El principal problema de este hijo mío es que no se está quieto. Aunque eso no es nuevo. Ya apuntaba maneras en la barriga. Hay testigos presenciales de cómo sacaba talones, coditos, manos y pies por todas partes y de cómo su actividad se multiplicada por la noche, cuando el bebé se montaba su propia fiesta preocupándonos por si tanta actividad era normal . Así que la cosa no viene de nuevas. Lo toca todo. Lo coge, lo mueve, lo suelta, lo vuelve a coger, lo cambia de sitio, se tira al suelo, se sube al sofá, salta, se tumba, se levanta... Me canso sólo de verlo y también de escribirlo. En serio. Lo de mi hijo es una actividad fuera de lo normal, hasta que se le acaba la pila. Tanto es así que el otro día tuve que despertarlo para que terminase de masticar el bocado de pera que se había metido en la boca.

Siempre que yo me ducho él se mete conmigo en el baño. Yo lo prefiero porque así no destroza por la casa. Mientras tanto, aprovecha para tirar una y otra vez de la cisterna y hacerme chillar como una loca: “¡No! ¡Deja eso! ¡No tires de la cisterna! ¡Bájate de ahí! ¡Que me quemo! ¡Que me quemoooo!”. Cuando conseguía que se bajase del inodoro la tomaba con el rollo de papel higiénico (destrozándolo en mil pedazos) o con alguno de mis cajones. Un desastre. Mientras yo ordenaba por un lado, él desordenaba por el otro, con lo que entrábamos en un bucle sin salida que he resuelto en varias ocasiones aparcando a los peques en casa de los abuelos y volviendo a la mía para hacer limpieza. Bueno... lo que quedaba por rematar después de que el pequeño gran hombrecito hubiese dejado como el jaspe los azulejos de mi baño tras frotarlos a fondo con ¡mi cepillo de dientes!

Lo peor de su terrible inquietud, el susto que nos llevamos hace unos días. Tengo (o mejor dicho, tenía) en mi dormitorio un espejo de casi dos metros de altura y estrechito, apoyado en el suelo pero bien agarrado con dos argollas a la pared para que no se moviese por nada del mundo. Pero el sistema de enganche no fue infalible. Salía yo del baño dejándome el espejito de marras atrás y a mi izquierda y cuando no había avanzado un par de metros se oyó un golpe seco. A continuación, el llanto de mi hijo. Lo que sucedió pasó en apenas unos segundos pero se hicieron eternos. El pequeño no había tenido otra que empujar el espejo para pegarlo a la pared, con lo que los enganches se salieron de las alcayatas y se le vino encima. La suerte hizo que se quedase atrancado con la puerta del dormitorio, dejando un pequeño triángulo en el que se quedó el pequeño medio a salvo. Y digo medio a salvo porque, aunque se libró de la peor parte, el pobre lloraba y sangraba por la nariz mientras sus labios se hinchaban. Cuando conseguí desatrancar la puerta entró su padre como una exhalación, lo cogió en brazos y, sin querer, tropezó con el marco del espejo, cayéndose dentro y rompiéndolo en mil pedazos.
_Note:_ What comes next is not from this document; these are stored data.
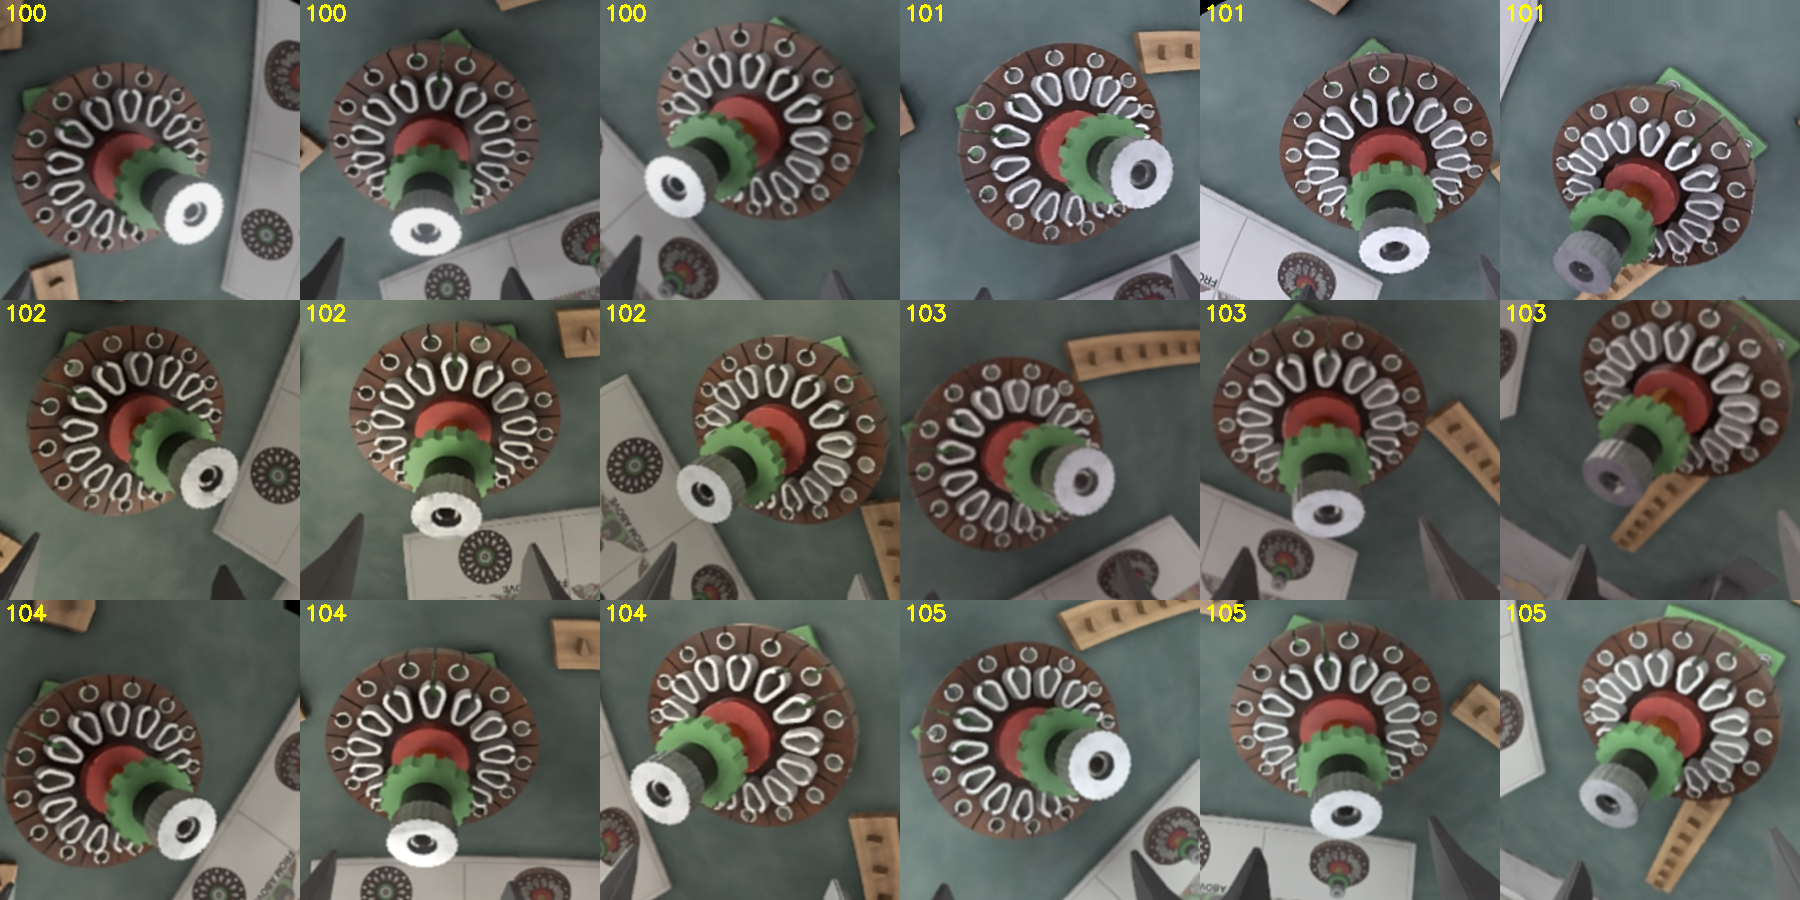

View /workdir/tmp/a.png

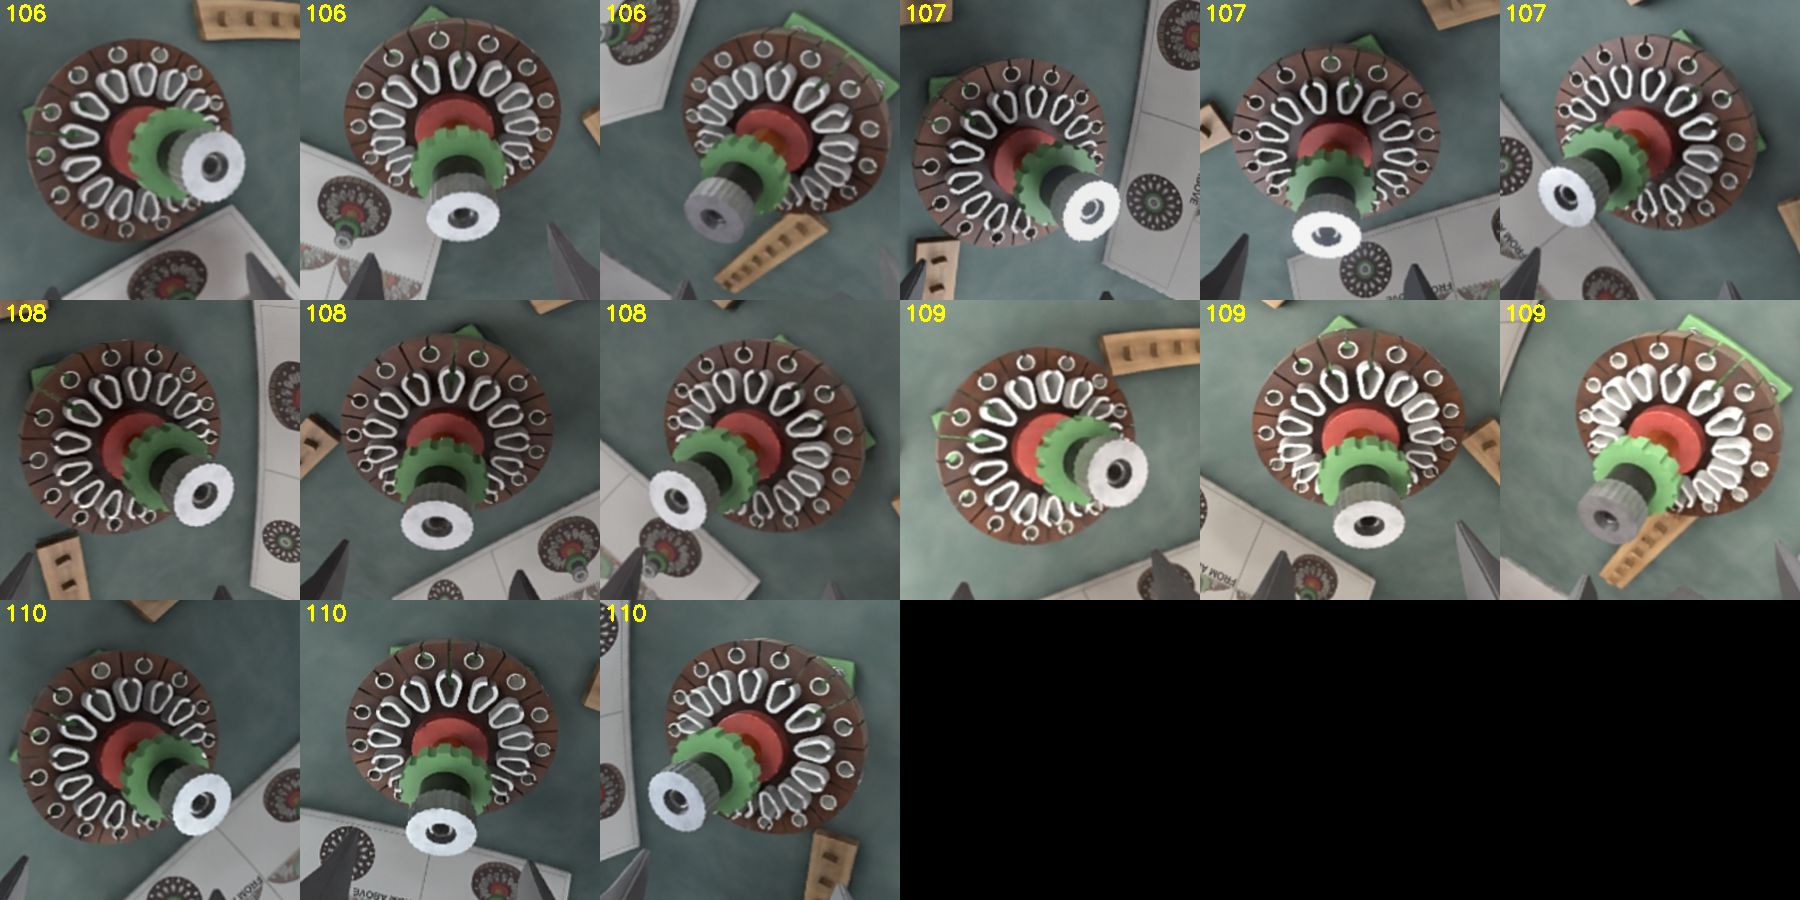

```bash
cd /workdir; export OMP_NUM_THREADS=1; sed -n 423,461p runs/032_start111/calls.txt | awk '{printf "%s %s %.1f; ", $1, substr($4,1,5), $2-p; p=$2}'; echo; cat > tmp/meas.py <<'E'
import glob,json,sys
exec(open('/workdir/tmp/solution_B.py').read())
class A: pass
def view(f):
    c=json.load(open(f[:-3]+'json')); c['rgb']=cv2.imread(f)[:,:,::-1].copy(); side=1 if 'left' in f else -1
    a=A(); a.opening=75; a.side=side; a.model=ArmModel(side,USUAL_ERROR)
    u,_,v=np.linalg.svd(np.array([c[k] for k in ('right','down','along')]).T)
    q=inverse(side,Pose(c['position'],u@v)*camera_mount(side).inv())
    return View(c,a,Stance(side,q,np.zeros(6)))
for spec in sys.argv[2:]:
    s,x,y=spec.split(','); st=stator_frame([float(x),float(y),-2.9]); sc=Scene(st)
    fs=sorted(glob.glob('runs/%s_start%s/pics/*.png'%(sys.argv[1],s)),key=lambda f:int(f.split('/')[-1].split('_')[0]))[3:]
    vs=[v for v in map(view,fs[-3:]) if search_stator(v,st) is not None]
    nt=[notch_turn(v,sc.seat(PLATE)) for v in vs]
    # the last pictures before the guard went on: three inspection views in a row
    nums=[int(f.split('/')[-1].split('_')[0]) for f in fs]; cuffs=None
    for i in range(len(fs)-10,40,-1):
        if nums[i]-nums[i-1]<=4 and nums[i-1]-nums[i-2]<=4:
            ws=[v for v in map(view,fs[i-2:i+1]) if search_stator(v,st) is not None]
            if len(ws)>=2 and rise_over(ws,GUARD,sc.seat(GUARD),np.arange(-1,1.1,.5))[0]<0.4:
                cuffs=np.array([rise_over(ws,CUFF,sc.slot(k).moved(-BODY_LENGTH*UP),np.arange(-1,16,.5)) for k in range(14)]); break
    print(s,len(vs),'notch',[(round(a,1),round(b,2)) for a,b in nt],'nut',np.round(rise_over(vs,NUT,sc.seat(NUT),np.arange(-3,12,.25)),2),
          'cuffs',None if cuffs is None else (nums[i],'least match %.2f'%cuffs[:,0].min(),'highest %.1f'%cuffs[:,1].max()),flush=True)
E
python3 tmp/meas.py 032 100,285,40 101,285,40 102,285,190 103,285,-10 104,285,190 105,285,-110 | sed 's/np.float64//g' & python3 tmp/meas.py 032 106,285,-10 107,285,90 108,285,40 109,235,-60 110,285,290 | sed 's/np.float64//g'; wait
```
No caí en lo de la superstición (esa que dice que romper un espejo trae siete de años de mala suerte) hasta dos días después. Normal, no creo en ellas. Aunque... si fuera cierta tanta palabrería esta sería la excepción que confirma la regla: ni un solo rasguño, ni el padre ni el hijo. Y eso que se quedaron dos picos en el espejo a modo de guillotina que cortaban la respiración.

Al enano no le pasó nada. La pediatra me indicó cómo explorarlo para ver si teníamos que ir a urgencias o no. Y no hizo falta. A los pocos minutos del jaleo ya le decía a todo el mundo: “La que hemos liado”. A las pocas horas conseguí su confesión: “Mamá, yo es que empujé al espejo así y luego ¡pum!”. “Cariño, ¿con qué te diste en tu carita? ¿Con el espejo o con la puerta?”. “Con el espejo, mamá”. No se si habrá aprendido la lección, aunque el susto nos lo hemos llevado todos.

Pero, por favor, no os toméis esto como el resumen de nuestras vacaciones navideñas. Estas fiestas las hemos pasado de lujo, en familia y con ratos divertidísimos. Aún así, deseando estaba de que todo volviese a la normalidad, recuperar la rutina. Y en ello estoy, sumergiéndome en el placer de volver a tener horarios. Y si no me entendéis es que no sois padres. Bendita guardería...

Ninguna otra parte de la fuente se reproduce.